Когда шел разговор о ремонте, Илья не вмешивался, потому что не все в этом разговоре ему, человеку новому, было понятно: коренные подшипники, сроки. Сейчас, как ему казалось, речь шла о вещах более простых и понятных, и он рискнул спросить Орешину:
— А вы не пробовали по-соседски помогать?
Татьяна Васильевна с нарочитым вниманием обернулась к Гаранину, как следует разглядела его и ответила не без едкости:
— Вы, конечно, человек новый и наших дел не знаете… Разве я только-только не о помощи говорила? И так настоящими иждивенцами стали: и ссуды им даем, и все такое. Или, может быть, за них еще и в поле работать? А они только хлеб получали бы — вот здорово! Не возражал бы, Яким Силантьевич? А?
— Нет, я не про такую помощь, — попробовал было пояснить Илья. — Я про деловую. Чтобы научить их хорошо хозяйство вести. Ну… как, например, вы ведете.
Пряча довольную улыбку, Татьяна Васильевна спросила:
— А откуда ты, мил человек, знаешь, как я хозяйствую? — И прибавила уже серьезно: — Не такое простое дело этому научиться. Это не таблицу умножения заучить: дважды два — четыре, пятью пять — двадцать пять… Да и не об этом сейчас разговор, а о том, что севооборот нам поломали, кое-где хлеб по хлебу сеять придется. Жди урожая! Чтобы уродило, навозцу надо, да поболе, а у вас вон под навоз трактора не допросишься. Уже который месяц поилки на фермах установить не можете.
Андрианов перестал курить, посерьезнел и, явно заминая разговор, сказал:
— Все, что в наших силах, Татьяна Васильевна, — сделаем.
Орешина встала.
— Хоть по весне-то, ввиду такого положенья, и тракторы и бригадира посылай в Ключевское получше, понадежней.
«Вон она зачем приходила!» — подумал Илья.
— Учтем, Татьяна Васильевна, — пообещал Андрианов. — Не обидим.
Председатели ушли.
Когда дверь за ними закрылась, Илья откровенно признался:
— А зачем приходил Тузов, я так и не понял.
— Как зачем? С Орешиной… Ах, да! Ты ведь не знаешь всей подоплеки этого дела.
Андрианов посмотрел в окно на отъезжавших от конторы председателей и пояснил:
— Видишь ли, Орешина — баба прижимистая, скупая. А соседи у них бедные — то помогать, то вообще отдуваться за них приходится. Ну, ясное дело, ей это не по нутру. И вот каждый раз, как новоберезовцы за их спину спрячутся, она, если едет в район, старается и председателя ихнего с собой привезти: пусть, мол, хоть на людях постыдится, может, лучше работать станет.
— Помогает?
— Откровенно говоря, плохо.
В кабинет вошел агроном Николай Илларионович Крутинский, закрепленный как раз за ключевским, а также, по недостатку специалистов, и новоберезовским колхозом.
Это был сухой, аккуратный старичок в старомодном пенсне в золотой оправе. Кустики бровей над пенсне, усы и острую бородку агронома лишь слегка посеребрила седина, на висках же волосы были совершенно белыми. От лба и до самого затылка шла сквозная широкая пролысина. Походка у Крутинского была мелкой, но довольно бодрой для его возраста и почти бесшумной. Илья не слышал, как он вошел в кабинет.

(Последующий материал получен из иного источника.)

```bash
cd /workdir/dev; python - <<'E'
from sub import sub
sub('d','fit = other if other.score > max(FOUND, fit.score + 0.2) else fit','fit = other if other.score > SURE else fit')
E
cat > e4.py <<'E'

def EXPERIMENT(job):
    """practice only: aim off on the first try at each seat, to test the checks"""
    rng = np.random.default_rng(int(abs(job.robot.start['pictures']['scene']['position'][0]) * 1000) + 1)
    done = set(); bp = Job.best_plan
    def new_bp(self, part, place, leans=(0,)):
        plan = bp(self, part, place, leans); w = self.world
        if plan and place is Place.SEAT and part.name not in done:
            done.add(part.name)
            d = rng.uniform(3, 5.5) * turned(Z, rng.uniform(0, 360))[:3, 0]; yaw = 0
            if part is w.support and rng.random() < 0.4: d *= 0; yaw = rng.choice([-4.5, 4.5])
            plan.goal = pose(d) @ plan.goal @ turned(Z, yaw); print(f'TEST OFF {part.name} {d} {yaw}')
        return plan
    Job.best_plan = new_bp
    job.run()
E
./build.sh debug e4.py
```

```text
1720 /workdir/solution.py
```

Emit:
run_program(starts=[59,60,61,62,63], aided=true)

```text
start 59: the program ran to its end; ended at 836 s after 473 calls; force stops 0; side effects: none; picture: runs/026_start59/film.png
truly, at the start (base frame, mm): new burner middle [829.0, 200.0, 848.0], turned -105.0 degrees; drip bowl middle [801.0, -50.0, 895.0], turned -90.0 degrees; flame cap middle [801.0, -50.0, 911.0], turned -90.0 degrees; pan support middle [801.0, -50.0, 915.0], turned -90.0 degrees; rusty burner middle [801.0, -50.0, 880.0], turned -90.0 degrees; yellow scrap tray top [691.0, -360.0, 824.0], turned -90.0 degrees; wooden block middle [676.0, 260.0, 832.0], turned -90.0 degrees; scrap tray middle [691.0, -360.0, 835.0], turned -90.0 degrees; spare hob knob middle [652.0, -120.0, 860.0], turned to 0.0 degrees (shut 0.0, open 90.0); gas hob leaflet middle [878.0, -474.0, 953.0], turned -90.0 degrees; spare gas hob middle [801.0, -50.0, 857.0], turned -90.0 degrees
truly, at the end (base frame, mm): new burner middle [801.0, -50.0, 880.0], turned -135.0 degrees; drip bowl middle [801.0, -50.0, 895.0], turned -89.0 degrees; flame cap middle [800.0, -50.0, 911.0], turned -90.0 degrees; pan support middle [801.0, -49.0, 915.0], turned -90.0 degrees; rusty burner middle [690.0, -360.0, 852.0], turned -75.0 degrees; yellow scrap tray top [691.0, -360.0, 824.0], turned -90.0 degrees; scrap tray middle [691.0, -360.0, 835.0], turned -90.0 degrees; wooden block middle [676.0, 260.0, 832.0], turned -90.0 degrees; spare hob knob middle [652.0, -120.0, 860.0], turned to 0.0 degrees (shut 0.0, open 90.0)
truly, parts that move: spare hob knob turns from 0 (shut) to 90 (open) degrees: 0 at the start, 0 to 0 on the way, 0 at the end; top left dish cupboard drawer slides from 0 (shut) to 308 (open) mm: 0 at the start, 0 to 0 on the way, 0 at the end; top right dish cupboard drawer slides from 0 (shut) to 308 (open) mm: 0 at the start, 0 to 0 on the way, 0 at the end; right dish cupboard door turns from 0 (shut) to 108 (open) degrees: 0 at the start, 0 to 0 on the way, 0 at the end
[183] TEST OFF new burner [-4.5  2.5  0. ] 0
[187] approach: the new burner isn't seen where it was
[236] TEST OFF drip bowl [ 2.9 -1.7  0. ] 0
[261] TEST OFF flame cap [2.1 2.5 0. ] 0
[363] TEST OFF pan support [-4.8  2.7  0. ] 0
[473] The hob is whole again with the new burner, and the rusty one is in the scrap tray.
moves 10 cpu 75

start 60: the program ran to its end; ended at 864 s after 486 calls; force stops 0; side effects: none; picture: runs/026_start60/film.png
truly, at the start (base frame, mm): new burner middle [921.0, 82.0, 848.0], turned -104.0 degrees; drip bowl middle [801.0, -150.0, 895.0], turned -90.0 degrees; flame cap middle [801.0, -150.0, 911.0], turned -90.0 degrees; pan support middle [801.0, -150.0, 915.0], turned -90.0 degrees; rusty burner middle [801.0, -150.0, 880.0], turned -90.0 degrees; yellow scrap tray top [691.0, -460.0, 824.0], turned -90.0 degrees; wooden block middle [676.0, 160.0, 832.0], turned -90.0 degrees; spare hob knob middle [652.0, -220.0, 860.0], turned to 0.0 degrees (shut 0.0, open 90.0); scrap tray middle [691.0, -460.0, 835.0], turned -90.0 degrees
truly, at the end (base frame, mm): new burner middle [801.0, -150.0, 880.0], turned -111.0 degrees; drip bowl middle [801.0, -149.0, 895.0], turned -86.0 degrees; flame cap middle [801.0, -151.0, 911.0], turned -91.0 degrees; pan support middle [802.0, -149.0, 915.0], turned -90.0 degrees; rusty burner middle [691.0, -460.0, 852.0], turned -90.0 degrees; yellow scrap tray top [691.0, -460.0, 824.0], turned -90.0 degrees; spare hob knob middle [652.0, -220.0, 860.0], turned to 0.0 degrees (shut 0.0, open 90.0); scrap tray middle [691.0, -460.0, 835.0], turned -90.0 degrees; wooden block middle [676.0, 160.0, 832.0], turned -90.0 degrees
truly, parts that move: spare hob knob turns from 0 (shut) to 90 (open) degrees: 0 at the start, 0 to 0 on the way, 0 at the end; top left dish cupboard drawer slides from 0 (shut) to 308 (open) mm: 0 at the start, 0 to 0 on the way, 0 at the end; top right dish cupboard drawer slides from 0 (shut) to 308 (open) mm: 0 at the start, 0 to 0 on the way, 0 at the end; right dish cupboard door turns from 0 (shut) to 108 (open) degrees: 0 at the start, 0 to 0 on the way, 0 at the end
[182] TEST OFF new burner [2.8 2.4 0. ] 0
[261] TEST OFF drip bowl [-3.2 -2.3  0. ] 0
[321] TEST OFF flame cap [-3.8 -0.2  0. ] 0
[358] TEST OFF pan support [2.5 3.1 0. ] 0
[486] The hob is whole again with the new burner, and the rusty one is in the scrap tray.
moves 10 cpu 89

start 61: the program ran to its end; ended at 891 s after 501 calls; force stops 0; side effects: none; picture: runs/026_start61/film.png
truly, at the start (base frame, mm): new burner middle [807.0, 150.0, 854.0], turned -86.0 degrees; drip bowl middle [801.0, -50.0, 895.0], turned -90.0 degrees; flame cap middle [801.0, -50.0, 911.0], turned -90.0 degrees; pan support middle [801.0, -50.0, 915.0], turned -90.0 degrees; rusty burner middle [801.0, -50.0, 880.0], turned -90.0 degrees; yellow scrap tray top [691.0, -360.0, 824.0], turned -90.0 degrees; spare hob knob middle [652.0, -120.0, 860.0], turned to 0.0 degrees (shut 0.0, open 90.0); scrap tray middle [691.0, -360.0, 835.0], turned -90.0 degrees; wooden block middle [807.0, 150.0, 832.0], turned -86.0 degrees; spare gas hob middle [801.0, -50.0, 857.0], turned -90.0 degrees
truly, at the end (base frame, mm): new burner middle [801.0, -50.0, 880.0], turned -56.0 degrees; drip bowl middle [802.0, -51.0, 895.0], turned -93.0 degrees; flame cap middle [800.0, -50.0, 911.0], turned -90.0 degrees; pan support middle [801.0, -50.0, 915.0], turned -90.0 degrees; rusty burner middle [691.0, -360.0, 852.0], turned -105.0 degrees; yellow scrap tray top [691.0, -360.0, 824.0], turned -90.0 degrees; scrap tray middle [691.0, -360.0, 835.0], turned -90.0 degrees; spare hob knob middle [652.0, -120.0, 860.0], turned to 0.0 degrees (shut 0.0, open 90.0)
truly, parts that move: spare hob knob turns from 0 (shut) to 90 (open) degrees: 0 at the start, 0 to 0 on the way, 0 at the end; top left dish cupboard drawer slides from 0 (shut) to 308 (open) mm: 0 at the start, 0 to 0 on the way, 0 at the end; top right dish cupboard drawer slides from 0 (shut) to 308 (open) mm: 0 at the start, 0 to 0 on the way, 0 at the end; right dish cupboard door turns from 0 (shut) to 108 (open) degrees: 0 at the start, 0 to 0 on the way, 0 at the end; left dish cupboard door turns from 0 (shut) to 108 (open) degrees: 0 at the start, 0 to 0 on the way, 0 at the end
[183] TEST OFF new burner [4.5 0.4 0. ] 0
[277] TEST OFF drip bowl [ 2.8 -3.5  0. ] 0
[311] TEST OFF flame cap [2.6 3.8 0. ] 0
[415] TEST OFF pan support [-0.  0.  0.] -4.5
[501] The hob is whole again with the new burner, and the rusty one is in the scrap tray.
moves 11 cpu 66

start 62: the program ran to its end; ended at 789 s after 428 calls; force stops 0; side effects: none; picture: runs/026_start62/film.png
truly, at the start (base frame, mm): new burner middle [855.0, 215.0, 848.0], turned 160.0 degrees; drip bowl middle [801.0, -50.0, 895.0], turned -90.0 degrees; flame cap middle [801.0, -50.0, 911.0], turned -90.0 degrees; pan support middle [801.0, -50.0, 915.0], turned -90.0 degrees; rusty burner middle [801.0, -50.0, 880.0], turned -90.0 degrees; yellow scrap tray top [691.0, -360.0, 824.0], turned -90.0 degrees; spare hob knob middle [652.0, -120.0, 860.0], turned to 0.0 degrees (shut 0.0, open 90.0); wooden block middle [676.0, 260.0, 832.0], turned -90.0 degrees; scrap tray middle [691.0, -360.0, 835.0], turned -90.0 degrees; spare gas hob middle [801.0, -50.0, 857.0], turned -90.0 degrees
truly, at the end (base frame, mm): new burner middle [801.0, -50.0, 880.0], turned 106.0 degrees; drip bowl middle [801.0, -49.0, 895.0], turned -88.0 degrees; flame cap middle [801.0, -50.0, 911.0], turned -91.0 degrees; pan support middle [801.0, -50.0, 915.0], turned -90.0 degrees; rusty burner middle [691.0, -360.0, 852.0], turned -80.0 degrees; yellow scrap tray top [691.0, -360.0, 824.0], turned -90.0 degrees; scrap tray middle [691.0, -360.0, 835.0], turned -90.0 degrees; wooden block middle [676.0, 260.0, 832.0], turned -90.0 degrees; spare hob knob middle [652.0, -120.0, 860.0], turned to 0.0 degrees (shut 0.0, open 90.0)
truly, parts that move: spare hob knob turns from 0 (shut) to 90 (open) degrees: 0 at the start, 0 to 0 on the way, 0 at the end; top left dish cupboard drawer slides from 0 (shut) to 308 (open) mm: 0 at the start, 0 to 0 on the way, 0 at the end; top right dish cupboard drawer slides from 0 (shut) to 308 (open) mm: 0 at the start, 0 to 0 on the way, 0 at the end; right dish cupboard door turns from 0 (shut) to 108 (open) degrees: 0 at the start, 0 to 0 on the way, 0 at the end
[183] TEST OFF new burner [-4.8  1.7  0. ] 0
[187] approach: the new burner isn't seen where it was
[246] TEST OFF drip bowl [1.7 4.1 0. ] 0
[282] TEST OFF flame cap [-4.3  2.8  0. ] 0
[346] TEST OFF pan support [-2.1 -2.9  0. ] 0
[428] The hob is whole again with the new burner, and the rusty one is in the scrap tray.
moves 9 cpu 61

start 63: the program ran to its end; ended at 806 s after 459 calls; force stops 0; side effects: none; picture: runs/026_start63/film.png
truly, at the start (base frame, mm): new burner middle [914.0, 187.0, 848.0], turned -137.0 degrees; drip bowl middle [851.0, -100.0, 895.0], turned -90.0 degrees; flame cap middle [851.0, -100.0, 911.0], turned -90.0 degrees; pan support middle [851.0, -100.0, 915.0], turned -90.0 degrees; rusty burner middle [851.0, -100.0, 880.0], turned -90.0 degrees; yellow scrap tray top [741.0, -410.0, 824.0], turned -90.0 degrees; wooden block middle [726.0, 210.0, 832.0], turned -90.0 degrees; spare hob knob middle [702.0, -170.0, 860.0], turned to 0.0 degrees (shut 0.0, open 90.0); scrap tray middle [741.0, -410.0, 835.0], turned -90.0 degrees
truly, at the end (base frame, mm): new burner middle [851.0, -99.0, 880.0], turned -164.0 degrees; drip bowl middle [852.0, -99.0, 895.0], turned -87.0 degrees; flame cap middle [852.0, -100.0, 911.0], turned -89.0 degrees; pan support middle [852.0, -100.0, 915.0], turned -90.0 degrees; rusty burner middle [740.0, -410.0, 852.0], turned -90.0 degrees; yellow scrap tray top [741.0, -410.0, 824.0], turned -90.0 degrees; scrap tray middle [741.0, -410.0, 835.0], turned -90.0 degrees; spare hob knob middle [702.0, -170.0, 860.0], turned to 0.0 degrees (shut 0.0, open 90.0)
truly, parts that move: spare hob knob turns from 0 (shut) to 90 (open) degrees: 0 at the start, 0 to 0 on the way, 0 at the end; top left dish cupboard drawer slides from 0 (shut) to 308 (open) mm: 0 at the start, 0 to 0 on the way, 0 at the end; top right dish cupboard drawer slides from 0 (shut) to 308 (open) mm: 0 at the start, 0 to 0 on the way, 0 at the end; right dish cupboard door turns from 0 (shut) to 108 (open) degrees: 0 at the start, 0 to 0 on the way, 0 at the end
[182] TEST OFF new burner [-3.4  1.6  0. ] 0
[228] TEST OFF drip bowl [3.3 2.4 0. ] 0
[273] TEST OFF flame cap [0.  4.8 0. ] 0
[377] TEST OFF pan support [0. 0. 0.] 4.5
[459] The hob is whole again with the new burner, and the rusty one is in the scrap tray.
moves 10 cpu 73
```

— Небось ругаться приходила? — поздоровавшись, спросил агроном, кивая на окно, в которое только что смотрел Андрианов.
— Ругаться.
— Ничего. Колхоз богатый, а сама она женщина с головой, вывернутся.
— И вы, как агроном, считаете правильно это? — спросил Илья.
— Простите, — подчеркнуто вежливо обернулся к нему агроном. — С кем имею честь?
— Новый секретарь партбюро, — сказал Андрианов.
— Очень приятно, — Крутинский протянул сухую узкую ладонь и, невольно покривившись от рукопожатия Ильи, проговорил: — Видите ли, формально ключевский колхоз не обязан выручать новоберезовцев. Но в результате получится та же, для вас, может, и новая, а для всех нас старая картина: новоберезовцы не справятся, и во время хлебозаготовок ключевскому же колхозу и придется за них расплачиваться…
Видимо считая такой ответ достаточным, Николай Илларионович вынул из кармана вельветовой толстовки портсигар, достал сигарету и, укрепив ее в мундштуке, закурил.
«Вот и пойми: прав старик или не прав», — подумал Илья.
От большого числа посетителей, от разговоров о самых разных вещах в голове Ильи все перемешалось. Мало-мальски узнать за день удалось разве что самого Андрианова: рассудителен, осторожен, ни в чем не любит пороть горячку. Запомнился разговор о ремонте, два председателя-соседа — вот, пожалуй, и все.